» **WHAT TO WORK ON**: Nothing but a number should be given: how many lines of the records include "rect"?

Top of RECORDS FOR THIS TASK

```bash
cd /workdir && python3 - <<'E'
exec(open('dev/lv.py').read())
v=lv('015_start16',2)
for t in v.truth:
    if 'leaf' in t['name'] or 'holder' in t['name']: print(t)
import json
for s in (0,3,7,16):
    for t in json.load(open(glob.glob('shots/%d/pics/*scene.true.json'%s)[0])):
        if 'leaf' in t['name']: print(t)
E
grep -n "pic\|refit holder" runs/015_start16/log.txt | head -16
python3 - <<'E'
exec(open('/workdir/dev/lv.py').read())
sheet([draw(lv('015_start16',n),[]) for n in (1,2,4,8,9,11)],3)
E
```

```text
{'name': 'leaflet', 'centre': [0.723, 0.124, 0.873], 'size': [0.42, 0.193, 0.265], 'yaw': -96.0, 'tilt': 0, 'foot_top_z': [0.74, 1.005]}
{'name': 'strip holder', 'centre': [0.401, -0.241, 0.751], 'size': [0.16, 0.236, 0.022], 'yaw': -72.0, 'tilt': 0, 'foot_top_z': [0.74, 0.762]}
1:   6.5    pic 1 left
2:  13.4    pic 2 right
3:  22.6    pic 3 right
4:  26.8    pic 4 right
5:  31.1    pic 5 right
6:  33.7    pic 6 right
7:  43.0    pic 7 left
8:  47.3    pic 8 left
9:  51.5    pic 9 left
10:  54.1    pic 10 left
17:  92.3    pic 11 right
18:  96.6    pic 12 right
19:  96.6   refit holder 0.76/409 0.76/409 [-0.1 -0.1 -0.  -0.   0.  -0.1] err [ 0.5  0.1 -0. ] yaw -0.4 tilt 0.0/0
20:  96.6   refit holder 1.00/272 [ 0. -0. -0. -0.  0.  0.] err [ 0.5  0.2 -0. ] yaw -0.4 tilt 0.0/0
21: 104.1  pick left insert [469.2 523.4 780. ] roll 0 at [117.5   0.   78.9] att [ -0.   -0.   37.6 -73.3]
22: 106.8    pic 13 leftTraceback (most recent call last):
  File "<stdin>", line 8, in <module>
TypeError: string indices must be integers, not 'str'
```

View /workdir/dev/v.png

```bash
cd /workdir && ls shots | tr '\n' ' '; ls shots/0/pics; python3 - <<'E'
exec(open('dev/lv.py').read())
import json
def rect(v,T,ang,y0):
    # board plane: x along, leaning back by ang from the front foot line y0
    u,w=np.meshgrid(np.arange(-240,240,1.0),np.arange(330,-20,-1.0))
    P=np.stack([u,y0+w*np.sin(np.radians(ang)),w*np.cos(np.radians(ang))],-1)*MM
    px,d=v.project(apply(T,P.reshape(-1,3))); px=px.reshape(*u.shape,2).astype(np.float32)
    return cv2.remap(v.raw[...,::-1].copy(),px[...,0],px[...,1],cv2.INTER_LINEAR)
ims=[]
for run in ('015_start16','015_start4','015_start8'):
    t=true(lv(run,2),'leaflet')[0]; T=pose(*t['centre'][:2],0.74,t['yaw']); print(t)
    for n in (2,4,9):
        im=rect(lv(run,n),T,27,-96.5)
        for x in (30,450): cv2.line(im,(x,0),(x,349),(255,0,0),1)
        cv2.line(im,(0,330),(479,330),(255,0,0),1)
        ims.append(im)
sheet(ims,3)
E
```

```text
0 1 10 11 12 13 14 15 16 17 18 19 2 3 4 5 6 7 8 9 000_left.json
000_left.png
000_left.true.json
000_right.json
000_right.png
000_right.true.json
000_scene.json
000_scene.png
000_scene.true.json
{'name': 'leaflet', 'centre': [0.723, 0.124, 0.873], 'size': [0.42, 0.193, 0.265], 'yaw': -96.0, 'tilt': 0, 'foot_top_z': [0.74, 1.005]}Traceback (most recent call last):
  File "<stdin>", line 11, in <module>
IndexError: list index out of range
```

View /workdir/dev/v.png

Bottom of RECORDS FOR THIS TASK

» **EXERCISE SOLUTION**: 2